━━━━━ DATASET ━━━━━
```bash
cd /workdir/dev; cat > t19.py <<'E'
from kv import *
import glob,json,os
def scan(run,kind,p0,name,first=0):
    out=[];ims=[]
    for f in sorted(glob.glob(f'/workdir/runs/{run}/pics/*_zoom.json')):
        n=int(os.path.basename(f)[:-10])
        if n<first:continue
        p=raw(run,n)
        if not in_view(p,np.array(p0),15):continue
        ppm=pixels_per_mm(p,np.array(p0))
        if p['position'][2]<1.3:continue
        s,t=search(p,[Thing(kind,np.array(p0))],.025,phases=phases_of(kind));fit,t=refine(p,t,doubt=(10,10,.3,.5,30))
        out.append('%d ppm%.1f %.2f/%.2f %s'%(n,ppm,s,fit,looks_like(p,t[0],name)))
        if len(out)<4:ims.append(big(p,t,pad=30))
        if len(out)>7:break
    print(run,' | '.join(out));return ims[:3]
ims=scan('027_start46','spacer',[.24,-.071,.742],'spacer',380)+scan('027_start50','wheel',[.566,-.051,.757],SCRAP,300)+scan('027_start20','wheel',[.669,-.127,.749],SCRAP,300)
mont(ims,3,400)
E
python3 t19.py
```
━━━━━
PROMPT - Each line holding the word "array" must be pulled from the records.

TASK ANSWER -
        if not in_view(p,np.array(p0),15):continue
        ppm=pixels_per_mm(p,np.array(p0))
        s,t=search(p,[Thing(kind,np.array(p0))],.025,phases=phases_of(kind));fit,t=refine(p,t,doubt=(10,10,.3,.5,30))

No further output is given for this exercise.